Section C was contextualized using specific scenarios (e.g. Imagine that there is a magic pill. Anyone who takes this pill will become very good at mathematics.) Students are required to nominate what to each of them would be the three most important values in such a situation. The rationale behind this is to allow for the open-ended nature of the responses to provide students with more choice to express their thoughts. The students’ responses were coded by using the coding guide in the previous WIFI study and analyzed in terms of the frequency. Three experts (one professor in mathematics education, two experienced mathematics teachers) coded the data individually. We obtained high reliability with a Kappa correlation coefficient of 0.90.
13.5 Results
Results in Table 13.2 indicate that the students tended to place greater value on the process of obtaining the answer to a problem, than on finding the answer itself. They emphasized enjoyment and ability over hard work and effort during learning. Using mathematical concepts to solve a problem was believed to be more important than using a formula to find the answer. Mathematical facts and theories were considered more important than the ideas and practices used in everyday life. The students also believed that remembering mathematical concepts, rules or formulas is more important than creating them. Although learning mathematics from others and exploring mathematics by oneself were considered equally important, the students felt that it is more important for someone (such as the teacher) to provide concrete mathematical examples rather than simply stating the answer. In mathematics teaching, keeping mathematics magical or mystical was valued over merely demonstrating and explaining the subject. The students also felt that mathematics should be used for development or progress rather than simply to explain events.
We found statistically significant differences between the grades for most items in section B, especially between primary and secondary. The primary students tended to value effort, progress, and exploration more highly than the secondary students. Statistically significant differences were also found between the juniors and seniors for half of the 10 items.
Across the population, significant gender differences were found in the responses to six items (Table 13.3). The girls valued exploration more than the boys. The boys placed a higher value on fun, ability, rational understanding, and creativity. Further comparison of the three school grades revealed significant gender differences for two items (Q70 and Q71) in the primary group, one item (Q73) in the junior secondary group, and five items (Q68, Q69, Q72 and Q73) in the senior secondary group.

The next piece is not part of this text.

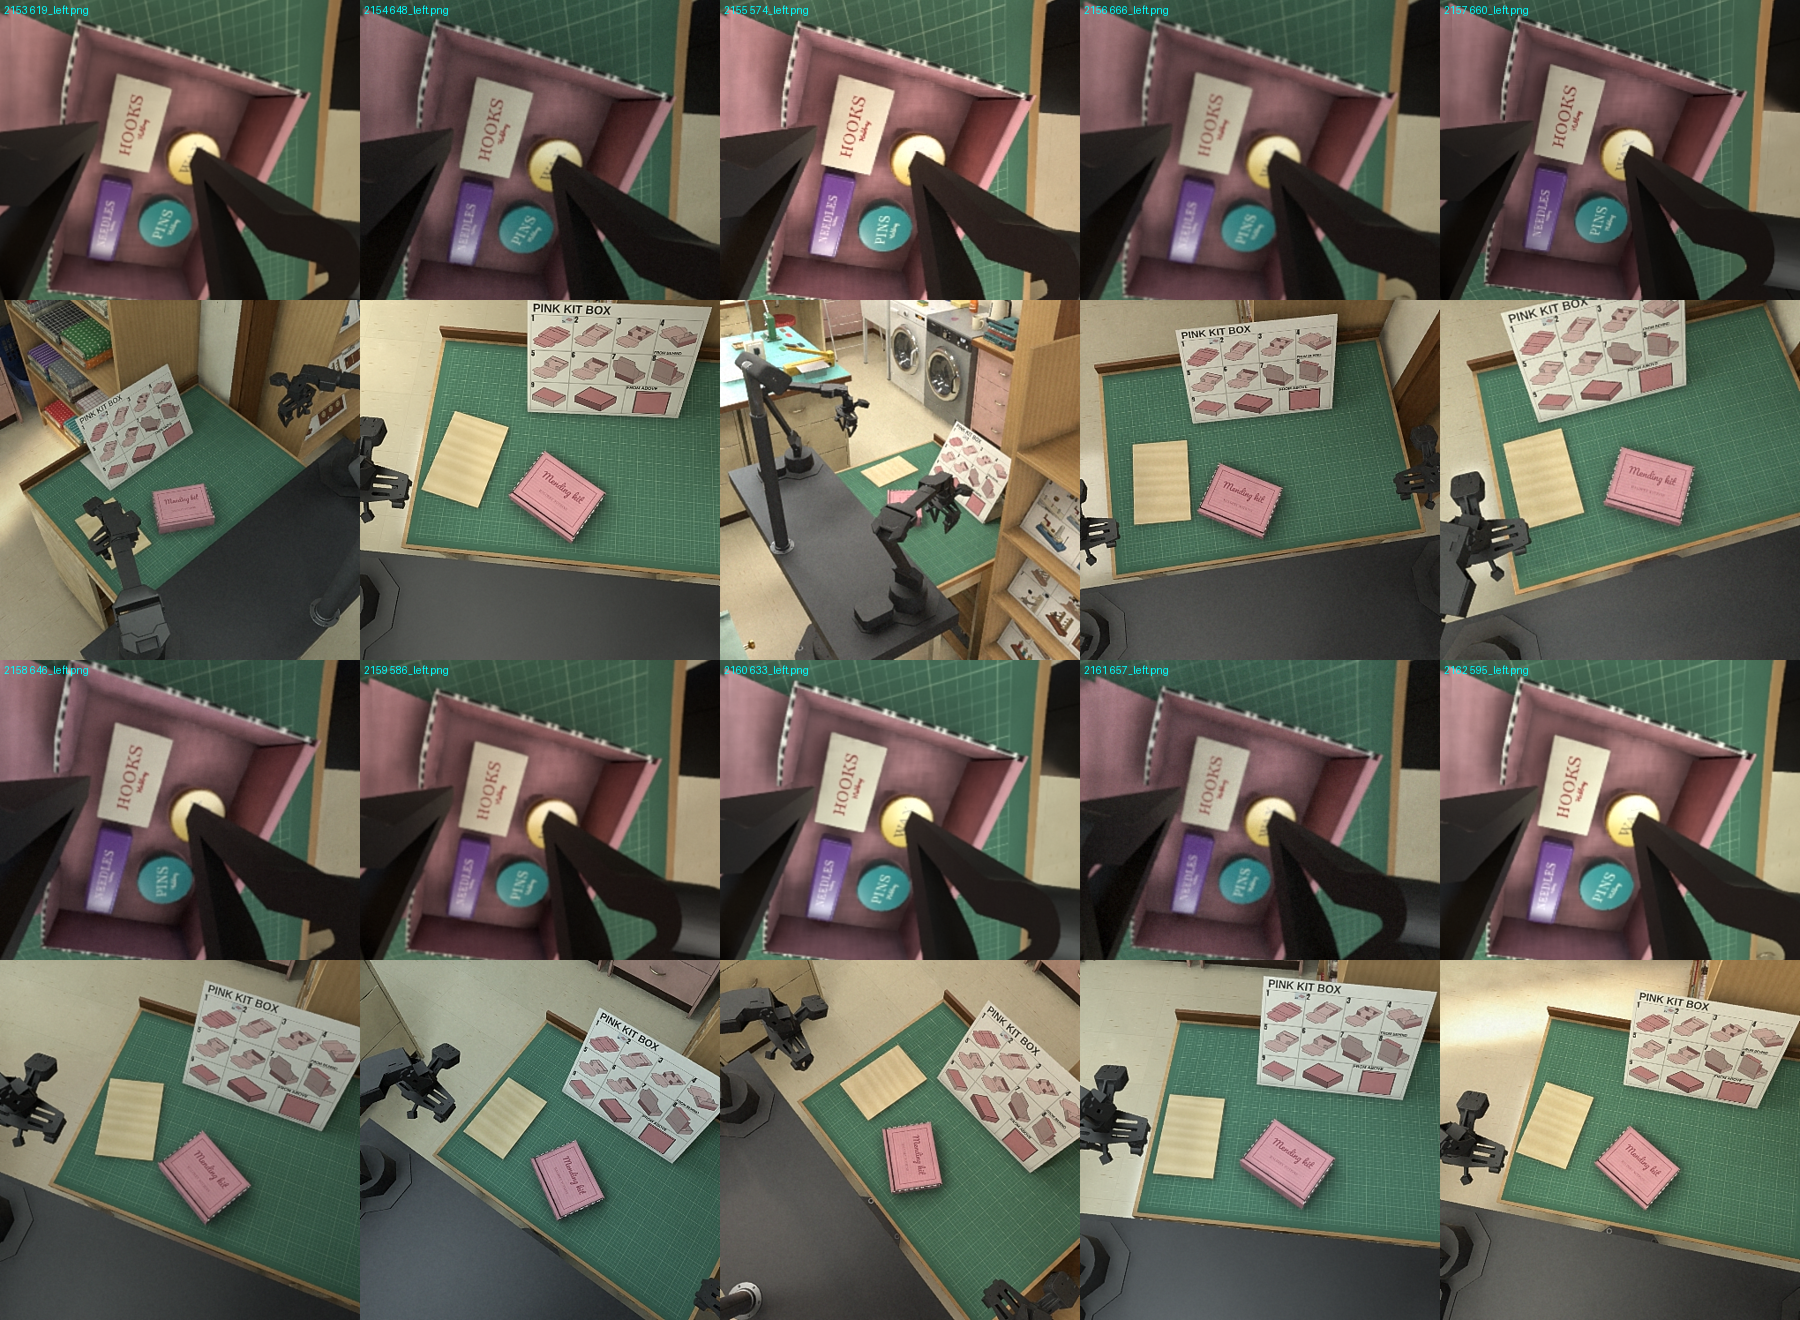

In section C, the students were asked to propose ingredients for a hypothetical magic pill capable of making its taker good at mathematics. Unlike the limited information in section B, section C provided students more choice to express their own thoughts. Of the top five elements cited (see Table 13.4), effort was valued most highly across the three groups, with ability and wisdom valued only by the secondary students. Both the primary and junior secondary students valued the use of formulas, whereas only the senior students valued thinking. Interestingly, the boys and girls in each group reported the same top five key elements, but in a different order (see Table 13.5).
The findings from section C showed many consistencies with the findings for section B. For example, efforts and memory are both valued by most students in sections B and C. An interesting finding is that the value of exposition was given more emphasis in section B, while the element of teacher(s) is seldom mentioned by students in section C. Smartness or wisdom entered one of top five important elements in section C, this natural ability seems more valued by primary students in section B compared to secondary students.
13.6 Discussion and Conclusion
Understanding more about values is key to generating possibilities for mathematics teaching. These findings revealed that both primary and secondary Chinese Mainland students tended to value process, pleasure, ability, facts and theories, recall, and exploration over their respective opposing dimensions, product, effort, ideas, create and exposition respectively. The value dimensions of process, facts and theories, and recall are very similar to the findings in the previous study in section A (Zhang et al. 2016). For example, in section A, students value achievement, which indicated they thought “knowing the steps of a solution”, “knowing which formula to use” and “memorizing the facts” are important for their mathematics learning. These can also be reflected in students’ choices in Q70 and Q72 of section B where students tended to value truths and facts in mathematics and remembering mathematical ideas, concepts and rules. In section C, we could also see these with formula and memory in the top five choices of students’ values. Interestingly Zhang et al. (2016) reported that both the relevance to mathematics (e.g., stories about mathematics, hands-on activities, and mathematics puzzles) and practice were important for students learning mathematics. But here in Q67 of section B, when they needed to make a choice on fun and effort when doing mathematics, students tended to value feeling relax or having fun more than hard work. The emphasis on pleasure, process, and exploration also echoed the findings reported by Zhang (2014). The students believed that an enjoyable atmosphere is important to mathematics learning and felt that students need to be involved in classroom activities. These priorities were echoed in the Chinese Mainland recent curriculum reforms (MOE 2001, 2003, 2012). Of the mathematical value dimensions tested (e.g., in Q69, Q74, and Q75), objectism (be more pragmatic and concrete), openness (sharing mathematics with others), and progress (using mathematics for development) were highlighted.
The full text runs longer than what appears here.